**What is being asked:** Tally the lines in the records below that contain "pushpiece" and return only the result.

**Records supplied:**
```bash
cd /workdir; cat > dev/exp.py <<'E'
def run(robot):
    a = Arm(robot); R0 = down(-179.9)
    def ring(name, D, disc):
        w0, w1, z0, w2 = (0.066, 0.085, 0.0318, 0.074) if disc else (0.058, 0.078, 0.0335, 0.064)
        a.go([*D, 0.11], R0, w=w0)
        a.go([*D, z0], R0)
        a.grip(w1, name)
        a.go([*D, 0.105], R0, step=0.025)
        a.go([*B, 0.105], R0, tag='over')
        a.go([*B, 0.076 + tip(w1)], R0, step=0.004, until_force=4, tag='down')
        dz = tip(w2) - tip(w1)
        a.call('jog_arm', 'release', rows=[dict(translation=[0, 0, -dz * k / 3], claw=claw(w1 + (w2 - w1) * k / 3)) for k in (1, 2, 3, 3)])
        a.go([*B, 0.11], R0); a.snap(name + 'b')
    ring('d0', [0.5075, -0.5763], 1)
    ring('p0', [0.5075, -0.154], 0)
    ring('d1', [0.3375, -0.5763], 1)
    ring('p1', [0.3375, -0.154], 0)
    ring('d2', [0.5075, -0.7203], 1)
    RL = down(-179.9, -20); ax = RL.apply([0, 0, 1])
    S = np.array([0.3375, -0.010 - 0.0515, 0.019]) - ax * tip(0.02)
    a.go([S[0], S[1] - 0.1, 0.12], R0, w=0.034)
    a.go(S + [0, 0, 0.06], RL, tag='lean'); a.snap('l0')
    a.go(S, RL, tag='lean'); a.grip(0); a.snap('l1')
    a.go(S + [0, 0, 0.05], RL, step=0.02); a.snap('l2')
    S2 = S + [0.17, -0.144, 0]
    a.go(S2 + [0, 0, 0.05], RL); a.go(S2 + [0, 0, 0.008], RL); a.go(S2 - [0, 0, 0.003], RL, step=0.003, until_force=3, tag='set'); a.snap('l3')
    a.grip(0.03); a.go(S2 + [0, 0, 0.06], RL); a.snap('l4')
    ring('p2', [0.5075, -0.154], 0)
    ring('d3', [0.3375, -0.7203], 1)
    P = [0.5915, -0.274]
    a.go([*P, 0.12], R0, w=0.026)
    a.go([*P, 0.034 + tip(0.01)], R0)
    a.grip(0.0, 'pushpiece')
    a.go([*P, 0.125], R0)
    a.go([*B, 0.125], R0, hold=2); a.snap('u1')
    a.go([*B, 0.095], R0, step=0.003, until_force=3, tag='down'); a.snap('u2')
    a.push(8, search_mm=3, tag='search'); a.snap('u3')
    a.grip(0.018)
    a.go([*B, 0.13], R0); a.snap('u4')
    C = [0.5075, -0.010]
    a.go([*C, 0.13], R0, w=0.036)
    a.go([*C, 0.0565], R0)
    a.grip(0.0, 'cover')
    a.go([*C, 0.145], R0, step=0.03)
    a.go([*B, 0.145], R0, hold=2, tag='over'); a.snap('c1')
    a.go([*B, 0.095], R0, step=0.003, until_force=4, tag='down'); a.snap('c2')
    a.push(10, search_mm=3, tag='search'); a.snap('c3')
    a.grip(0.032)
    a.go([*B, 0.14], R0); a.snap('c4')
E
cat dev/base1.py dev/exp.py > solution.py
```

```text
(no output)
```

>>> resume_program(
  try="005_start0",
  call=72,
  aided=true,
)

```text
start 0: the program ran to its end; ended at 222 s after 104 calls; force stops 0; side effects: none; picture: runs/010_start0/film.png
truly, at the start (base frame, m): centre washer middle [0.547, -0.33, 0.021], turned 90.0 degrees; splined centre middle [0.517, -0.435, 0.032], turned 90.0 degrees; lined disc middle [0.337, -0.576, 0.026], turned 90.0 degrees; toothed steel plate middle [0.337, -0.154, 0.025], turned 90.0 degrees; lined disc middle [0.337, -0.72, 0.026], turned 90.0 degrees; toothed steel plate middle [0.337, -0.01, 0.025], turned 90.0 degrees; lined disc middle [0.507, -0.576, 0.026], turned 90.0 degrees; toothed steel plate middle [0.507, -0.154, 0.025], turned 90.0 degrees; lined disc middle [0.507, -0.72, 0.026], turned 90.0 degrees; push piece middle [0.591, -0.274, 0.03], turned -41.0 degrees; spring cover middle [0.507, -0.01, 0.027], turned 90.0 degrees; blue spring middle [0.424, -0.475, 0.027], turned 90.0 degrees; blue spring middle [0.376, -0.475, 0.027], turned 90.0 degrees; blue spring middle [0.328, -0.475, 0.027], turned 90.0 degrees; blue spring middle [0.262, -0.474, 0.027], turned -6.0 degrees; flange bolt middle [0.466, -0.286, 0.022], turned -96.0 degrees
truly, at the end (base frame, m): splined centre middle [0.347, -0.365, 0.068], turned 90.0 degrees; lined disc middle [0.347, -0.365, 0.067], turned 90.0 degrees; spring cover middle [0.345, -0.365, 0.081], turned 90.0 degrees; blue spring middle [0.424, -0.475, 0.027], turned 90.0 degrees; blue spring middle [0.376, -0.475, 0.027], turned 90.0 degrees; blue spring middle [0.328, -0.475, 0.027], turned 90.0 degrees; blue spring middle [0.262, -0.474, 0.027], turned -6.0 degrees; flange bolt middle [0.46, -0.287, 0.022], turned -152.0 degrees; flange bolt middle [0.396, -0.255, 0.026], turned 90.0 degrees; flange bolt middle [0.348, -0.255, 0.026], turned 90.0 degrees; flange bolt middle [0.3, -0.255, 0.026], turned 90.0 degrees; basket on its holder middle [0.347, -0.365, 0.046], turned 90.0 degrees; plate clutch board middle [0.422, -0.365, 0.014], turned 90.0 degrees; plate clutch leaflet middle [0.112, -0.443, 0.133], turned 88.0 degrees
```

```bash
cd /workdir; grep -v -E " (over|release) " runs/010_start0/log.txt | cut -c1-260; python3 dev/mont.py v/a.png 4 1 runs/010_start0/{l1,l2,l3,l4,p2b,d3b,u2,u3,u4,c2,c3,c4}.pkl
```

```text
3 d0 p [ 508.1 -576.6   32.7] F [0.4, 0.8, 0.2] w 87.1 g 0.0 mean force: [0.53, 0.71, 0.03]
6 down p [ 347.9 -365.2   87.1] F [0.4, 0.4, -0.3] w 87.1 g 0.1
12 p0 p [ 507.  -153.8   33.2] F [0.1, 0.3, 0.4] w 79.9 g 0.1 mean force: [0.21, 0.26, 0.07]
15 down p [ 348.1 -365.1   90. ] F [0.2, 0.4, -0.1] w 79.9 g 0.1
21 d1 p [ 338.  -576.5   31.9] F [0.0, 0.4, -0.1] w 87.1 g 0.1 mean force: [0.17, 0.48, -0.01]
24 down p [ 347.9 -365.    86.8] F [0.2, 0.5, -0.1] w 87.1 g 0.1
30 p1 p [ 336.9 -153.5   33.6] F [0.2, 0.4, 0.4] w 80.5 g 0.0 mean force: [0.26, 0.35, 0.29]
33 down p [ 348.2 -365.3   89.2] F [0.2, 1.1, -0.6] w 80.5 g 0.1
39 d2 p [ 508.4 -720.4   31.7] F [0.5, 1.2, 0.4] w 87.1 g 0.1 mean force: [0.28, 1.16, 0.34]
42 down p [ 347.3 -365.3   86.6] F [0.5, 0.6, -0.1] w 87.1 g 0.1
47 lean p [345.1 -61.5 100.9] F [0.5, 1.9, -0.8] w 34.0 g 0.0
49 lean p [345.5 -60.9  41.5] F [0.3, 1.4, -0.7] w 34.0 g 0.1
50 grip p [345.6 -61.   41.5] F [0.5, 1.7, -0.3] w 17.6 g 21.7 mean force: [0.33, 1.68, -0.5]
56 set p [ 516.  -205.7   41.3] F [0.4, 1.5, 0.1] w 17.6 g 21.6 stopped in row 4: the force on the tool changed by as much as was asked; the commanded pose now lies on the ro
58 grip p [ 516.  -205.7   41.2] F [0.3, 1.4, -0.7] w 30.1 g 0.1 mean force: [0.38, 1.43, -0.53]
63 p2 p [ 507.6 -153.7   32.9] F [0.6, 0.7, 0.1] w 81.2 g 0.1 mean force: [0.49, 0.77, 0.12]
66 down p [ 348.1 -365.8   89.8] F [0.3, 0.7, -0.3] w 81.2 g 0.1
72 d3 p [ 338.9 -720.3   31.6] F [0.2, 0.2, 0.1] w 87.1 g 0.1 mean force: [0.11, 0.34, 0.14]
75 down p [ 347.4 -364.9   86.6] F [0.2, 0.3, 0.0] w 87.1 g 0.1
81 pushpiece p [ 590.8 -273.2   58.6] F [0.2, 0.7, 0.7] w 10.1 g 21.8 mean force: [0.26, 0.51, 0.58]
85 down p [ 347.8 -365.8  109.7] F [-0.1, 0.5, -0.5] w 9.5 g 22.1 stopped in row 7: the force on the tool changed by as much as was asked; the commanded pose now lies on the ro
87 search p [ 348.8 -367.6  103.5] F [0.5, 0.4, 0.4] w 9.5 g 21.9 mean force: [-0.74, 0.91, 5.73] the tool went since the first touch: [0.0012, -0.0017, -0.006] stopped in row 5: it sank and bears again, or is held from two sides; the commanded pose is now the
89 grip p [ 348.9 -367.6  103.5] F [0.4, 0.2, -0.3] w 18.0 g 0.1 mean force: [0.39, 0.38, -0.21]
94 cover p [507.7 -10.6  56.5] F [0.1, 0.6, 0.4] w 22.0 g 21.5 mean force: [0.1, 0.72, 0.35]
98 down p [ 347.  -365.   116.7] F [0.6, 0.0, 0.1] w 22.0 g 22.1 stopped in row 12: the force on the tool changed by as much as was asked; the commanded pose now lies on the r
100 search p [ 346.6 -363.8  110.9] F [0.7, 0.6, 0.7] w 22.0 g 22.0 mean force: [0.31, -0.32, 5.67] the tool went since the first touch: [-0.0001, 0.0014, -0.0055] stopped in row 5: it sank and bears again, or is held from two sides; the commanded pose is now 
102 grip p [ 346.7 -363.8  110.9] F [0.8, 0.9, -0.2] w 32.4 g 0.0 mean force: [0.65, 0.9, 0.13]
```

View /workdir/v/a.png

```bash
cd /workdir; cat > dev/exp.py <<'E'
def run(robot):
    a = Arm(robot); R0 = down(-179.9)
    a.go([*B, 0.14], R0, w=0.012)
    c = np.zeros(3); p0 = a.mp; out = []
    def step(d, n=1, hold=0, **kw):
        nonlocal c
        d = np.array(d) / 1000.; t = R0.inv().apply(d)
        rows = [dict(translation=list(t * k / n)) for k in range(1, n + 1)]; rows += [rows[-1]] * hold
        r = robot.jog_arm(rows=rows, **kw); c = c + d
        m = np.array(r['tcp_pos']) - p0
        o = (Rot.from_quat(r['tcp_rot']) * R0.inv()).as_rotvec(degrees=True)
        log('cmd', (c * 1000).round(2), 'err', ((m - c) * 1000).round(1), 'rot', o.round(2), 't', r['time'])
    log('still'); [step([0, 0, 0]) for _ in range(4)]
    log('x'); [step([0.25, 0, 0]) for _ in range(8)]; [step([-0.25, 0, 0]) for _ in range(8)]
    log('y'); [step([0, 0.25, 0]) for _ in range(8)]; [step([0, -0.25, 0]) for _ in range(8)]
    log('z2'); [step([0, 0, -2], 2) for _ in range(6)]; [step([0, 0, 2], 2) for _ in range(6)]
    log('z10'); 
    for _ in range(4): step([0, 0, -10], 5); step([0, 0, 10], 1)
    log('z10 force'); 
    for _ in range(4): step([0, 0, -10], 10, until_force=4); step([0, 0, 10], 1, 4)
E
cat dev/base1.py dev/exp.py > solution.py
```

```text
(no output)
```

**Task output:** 2